И только тут Гриша сообразил, что он полночи пролежал на холодной скале, пусть и в спальнике, и что сегодня ему делать доклад на тему «Апокрифы об апостоле Андрее в славяно-русской книжности», который ещё не дописан, и на это у него оставалась пара часов.
— Ты где был? — уставился на Гришу Никифоров, взъерошенный, опухший и ещё более невыспавшийся. — Только я уснул, меня разбудили питерцы, представляешь? Полчаса как ушли. Был ещё Федя Ризоположенский, одна его фамилия меня до такого состояния доводит… Ты бы их смог разогнать, был бы рядом со мной. А мне ещё доклад писать…
— И мне. А представь, каково тут было Епифанию Монаху в девятом веке? В восемьсот восемнадцатом году, а?
— Ты бредишь, Гриша? И где ты был, предатель?
— На тайной службе иконопочитателей в церкви Святого Созонта.
На это Никифоров ничего не ответил и лишь почесал в затылке, задумчиво глядя в сторону херсонесских развалин.

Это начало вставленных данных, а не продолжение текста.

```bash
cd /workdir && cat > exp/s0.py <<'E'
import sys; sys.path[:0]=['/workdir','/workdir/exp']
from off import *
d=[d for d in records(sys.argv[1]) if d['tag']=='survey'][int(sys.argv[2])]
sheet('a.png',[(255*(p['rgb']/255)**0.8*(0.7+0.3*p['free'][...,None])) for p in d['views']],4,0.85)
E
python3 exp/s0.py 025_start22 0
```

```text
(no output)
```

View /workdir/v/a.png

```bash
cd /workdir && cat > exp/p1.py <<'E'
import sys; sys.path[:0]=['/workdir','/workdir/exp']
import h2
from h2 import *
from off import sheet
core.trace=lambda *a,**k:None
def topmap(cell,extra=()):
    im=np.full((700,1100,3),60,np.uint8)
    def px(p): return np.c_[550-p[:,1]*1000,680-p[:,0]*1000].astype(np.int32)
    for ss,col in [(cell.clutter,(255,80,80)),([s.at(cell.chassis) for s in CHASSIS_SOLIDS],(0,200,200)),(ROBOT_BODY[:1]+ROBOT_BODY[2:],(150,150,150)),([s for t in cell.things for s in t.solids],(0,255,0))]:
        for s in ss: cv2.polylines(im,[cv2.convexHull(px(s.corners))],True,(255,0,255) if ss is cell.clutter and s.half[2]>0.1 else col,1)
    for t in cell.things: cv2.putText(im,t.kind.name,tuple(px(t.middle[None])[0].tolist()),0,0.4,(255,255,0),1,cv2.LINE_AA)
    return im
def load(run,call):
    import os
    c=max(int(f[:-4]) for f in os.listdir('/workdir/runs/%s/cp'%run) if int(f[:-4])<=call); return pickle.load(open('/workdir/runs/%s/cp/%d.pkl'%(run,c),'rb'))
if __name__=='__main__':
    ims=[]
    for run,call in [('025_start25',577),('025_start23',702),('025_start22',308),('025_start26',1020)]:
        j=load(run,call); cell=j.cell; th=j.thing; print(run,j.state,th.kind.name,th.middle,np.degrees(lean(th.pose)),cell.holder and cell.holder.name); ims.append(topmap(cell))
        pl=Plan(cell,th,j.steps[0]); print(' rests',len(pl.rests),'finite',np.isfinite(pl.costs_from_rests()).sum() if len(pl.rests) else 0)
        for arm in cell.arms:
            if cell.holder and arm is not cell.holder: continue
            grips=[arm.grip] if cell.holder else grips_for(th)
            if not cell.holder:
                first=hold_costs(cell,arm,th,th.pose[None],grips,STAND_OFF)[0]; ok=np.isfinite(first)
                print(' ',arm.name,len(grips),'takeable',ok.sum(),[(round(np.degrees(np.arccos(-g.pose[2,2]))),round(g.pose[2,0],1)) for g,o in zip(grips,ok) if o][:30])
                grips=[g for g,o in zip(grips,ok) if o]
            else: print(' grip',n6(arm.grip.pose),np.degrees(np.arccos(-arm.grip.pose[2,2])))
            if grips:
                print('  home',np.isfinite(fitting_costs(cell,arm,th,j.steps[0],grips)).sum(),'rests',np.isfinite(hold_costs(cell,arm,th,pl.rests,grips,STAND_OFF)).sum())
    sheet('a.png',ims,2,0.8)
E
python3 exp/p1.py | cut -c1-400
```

Руины древнего Херсонеса — Херсонеса Таврического, чтобы не путать с прочими, не нашими, а потому никому не нужными Херсонесами, — не только туристам-профанам, но и крупным спецам-историкам казались немыслимым чудом, «Русскими Помпеями», свалившимися на каменистую крымскую почву прямо с неба: подумать только — единственный найденный в Северном Причерноморье античный театр; вертикально стоящие (настоящие!) мраморные (беломраморные!) колонны базилики 1935 года, пусть не античные (о чём не догадываются профаны), но зато как величественно они смотрятся в лучах заходящего солнца на фоне такого же, как в Античности, моря! Город, где проповедовал Константин Философ, будущий святой Кирилл, брат Мефодия, и где обрёл он мощи священномученика Климента, папы Римского; Корсунь русских летописей, где принял святое крещение будущий креститель Руси князь Владимир Святославич, которого школьные учебники истории почему-то именуют Владимиром Красно Солнышко. Но самое главное — в Херсонесе побывал сам апостол Андрей Первозванный, которому и была посвящена нынешняя большая международная конференция, устроенная Херсонесским музеем-заповедником.